On January 2, 1997, David Rose (drose@kih.net) wrote:

Thank you for the Colin Wilson Web page. It is about time someone gave web acknowledgment to a very important thinker. I have been reading Colin for about 30 years and have him to thank for much of my intellectual growth, what ever that might be! No other writer I know of can make ideas as exciting as he. His plain style and his amazing ability to recount his own research into readable, almost anecdotal, language is a great asset. I wish more writers would take the hint and write to be clearly understood, not to impress with arcane language and dense prose style. His lack of a university training has been totally to his benefit in this regard. (As a personal observation, I feel that university training can be a detriment to independent thought and certainly to a readable writing style. Almost any doctoral dissertation paper will bear this out.) To Mr. Goldbarger, who seems to think less of Colin because he is a synthesizer. I will agree with Mr. Goldbarger only if he puts the word "great" in front of synthesizer. Our greatest thinkers always are those who see the bigger picture, understands it better than most of the rest of us, then presents it to us in understandable form and with their own particular insight. I know of no one who gives more credit to his influences than Colin Wilson! All of his writing is replete with the sources of his ideas. What Colin does with those ideas is then his contribution to the intellectual climate of the 20th century. The last truly independent thinker I can think of is a fellow sometimes called Jehovah. Mr. Goldbarger, we all stand on the shoulders of giants.

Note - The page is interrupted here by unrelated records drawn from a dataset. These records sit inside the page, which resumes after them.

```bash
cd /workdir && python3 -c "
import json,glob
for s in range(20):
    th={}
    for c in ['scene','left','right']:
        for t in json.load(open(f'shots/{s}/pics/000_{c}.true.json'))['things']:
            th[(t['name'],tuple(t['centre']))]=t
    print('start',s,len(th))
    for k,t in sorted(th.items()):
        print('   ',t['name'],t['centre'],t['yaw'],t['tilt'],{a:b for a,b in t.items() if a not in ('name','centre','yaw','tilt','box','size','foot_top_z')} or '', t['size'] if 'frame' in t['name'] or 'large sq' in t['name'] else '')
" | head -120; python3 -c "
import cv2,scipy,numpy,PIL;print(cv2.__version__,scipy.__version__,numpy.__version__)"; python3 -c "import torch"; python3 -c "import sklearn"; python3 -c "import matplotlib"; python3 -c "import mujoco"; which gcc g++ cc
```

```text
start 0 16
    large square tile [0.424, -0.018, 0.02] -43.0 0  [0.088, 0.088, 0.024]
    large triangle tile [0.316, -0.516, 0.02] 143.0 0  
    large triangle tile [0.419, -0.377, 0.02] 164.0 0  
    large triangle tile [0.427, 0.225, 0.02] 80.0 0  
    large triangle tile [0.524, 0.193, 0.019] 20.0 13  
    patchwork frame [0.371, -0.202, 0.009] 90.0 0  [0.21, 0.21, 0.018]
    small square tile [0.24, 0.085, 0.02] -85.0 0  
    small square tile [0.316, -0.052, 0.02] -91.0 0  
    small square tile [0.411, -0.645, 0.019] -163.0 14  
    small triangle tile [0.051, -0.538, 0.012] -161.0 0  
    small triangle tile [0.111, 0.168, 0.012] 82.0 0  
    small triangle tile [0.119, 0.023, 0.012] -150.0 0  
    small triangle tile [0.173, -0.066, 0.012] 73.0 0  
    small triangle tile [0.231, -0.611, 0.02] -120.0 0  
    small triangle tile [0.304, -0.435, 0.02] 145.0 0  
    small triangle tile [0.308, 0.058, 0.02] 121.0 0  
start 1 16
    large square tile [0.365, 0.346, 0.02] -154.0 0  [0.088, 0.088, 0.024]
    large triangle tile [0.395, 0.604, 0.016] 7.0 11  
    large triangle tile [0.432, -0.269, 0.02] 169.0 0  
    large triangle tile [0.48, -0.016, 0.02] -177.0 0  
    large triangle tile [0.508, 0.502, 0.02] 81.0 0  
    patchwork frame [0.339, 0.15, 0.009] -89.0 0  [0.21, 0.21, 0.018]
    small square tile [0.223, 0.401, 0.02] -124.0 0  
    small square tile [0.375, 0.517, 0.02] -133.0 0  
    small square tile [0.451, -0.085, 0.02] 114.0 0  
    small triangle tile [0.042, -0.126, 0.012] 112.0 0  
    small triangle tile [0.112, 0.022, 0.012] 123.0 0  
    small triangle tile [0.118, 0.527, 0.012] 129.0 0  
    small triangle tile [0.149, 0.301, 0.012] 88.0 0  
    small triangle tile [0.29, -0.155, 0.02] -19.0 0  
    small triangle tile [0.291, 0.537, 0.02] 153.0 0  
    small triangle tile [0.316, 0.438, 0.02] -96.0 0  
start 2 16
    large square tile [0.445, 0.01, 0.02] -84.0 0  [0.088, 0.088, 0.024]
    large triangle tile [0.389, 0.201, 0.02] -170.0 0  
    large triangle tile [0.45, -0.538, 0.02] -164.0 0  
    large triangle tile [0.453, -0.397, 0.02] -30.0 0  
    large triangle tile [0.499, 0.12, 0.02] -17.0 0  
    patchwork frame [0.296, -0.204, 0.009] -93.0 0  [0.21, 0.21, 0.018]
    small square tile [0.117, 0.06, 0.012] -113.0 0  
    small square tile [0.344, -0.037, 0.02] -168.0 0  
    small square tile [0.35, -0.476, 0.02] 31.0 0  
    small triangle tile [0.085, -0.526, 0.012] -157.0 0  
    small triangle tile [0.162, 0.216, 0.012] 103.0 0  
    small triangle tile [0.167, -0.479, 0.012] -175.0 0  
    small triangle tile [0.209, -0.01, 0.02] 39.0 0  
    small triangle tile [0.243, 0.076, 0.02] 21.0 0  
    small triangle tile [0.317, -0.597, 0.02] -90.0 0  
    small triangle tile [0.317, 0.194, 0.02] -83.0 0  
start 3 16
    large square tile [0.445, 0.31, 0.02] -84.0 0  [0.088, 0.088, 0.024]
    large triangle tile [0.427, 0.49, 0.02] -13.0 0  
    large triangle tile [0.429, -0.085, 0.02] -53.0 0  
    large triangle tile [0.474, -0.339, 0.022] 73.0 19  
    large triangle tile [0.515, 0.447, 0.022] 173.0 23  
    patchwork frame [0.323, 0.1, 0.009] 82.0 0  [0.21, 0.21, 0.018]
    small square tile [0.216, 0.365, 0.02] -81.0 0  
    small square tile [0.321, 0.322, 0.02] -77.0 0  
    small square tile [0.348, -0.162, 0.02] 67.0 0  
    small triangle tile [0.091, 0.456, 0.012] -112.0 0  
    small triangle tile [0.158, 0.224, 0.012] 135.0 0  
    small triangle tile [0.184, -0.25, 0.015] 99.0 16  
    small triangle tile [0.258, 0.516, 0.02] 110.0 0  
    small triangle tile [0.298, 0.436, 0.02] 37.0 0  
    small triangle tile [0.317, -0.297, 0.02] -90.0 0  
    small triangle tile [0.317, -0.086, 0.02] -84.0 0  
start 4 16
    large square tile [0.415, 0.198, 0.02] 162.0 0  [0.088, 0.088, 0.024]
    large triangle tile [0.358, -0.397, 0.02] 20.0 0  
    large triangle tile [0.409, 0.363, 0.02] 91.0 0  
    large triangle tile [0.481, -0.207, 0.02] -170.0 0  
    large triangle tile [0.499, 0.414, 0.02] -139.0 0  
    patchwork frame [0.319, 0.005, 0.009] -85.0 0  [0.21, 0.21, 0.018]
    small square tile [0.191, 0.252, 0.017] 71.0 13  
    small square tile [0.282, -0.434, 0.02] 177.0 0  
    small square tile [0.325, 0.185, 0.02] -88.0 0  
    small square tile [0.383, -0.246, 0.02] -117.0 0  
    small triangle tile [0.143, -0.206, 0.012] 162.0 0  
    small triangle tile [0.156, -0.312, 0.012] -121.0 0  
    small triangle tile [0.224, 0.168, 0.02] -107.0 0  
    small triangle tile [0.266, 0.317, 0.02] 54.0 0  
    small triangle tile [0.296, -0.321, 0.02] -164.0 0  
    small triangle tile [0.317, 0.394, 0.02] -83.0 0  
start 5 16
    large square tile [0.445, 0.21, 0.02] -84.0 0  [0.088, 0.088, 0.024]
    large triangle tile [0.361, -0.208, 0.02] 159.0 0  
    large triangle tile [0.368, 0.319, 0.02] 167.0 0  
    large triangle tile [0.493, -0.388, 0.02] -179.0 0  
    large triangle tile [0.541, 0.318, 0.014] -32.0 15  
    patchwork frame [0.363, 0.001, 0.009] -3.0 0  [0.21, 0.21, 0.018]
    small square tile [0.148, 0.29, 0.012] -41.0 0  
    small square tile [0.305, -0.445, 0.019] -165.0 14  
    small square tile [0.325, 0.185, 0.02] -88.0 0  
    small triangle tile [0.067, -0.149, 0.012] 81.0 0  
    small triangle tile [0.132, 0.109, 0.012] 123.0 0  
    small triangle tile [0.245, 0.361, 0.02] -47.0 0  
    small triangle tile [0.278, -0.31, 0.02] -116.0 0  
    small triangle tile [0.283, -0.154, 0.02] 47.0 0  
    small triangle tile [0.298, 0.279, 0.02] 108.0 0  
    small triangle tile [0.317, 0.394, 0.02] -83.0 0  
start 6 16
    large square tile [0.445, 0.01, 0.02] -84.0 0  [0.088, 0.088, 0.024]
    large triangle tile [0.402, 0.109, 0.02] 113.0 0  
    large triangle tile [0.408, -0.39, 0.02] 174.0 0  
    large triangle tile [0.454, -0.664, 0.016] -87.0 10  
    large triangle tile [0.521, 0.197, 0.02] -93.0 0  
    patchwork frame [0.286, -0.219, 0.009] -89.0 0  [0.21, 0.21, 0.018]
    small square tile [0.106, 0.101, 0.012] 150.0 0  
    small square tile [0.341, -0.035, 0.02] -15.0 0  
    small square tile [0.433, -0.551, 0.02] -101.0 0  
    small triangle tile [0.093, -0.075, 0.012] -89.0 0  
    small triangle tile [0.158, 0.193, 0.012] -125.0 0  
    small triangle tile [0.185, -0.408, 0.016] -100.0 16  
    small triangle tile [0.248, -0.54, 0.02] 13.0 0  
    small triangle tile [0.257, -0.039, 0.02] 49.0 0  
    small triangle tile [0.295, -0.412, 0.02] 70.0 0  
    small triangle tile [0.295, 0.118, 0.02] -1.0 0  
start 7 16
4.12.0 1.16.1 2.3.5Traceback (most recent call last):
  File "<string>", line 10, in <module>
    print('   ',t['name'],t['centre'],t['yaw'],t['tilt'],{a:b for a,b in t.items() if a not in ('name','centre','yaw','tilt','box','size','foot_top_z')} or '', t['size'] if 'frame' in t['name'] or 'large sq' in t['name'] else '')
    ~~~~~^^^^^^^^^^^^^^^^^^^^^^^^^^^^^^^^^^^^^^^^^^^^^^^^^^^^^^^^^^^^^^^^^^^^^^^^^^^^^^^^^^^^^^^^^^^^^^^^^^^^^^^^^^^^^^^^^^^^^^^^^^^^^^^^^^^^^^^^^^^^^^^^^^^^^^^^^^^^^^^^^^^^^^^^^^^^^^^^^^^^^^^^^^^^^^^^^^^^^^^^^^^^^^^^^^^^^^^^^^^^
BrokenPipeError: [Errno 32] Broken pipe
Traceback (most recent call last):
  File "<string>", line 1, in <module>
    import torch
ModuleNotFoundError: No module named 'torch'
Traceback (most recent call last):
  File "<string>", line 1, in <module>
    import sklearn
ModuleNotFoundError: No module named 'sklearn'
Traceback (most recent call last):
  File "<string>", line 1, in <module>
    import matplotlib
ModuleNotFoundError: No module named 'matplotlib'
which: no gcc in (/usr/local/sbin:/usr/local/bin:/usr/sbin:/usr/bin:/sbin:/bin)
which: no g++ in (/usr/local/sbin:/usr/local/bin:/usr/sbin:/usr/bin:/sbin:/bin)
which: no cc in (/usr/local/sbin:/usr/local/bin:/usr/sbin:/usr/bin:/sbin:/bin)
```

Not only is Colin Wilson a great thinker, he is a great soul as well. I have often thought of Thoreau in connection with Colin in that Thoreau's greatest acclaim did not come in his own lifetime; it took later and perhaps wiser generations to more fully appreciate him. I think this will be true with Colin Wilson as well.

David Rose

drose@kih.net


On January 20, 1997, Eric Vondy (EVondy@aol.com) wrote:

Hello,

I was wondering if you knew what Colin Wilson's thoughts were on holographic theory -- a theory developed by physicist David Bohm & psychologist Carl Pribram.

The simplest way to explain holographic theory is to say that teh universe is like a hologram -- not photo of a hologram which you've seen but like a real hologram (Princess Leah's message which R2-D2 projects in Star Wars). If you split a hologram into several pieces you don't get several pieces of a hologram you get several whole holograms. The theory says that every part of the universe is connected to the rest of and is in some sense the whole universe. It also says that what we see was created by us (we see a table because we expect to see a table, if we thought that a table was a woodchuck than it would really be a woodchuck). It takes elements of Buddhism & Phenomenology and winds them into a quantum physics theory. A guy named Michael Talbot saw the theory, exagerrated it a bit and wrote a book called The Holographic Universe in which he uses the theory to explain everything from how memory works to ESP, poltergeists, past lives, etc... That book should be in your local book store. The Talbot book isn't too technical, it's a quick read. Its one of those things that's hard to describe briefly without it sounding silly.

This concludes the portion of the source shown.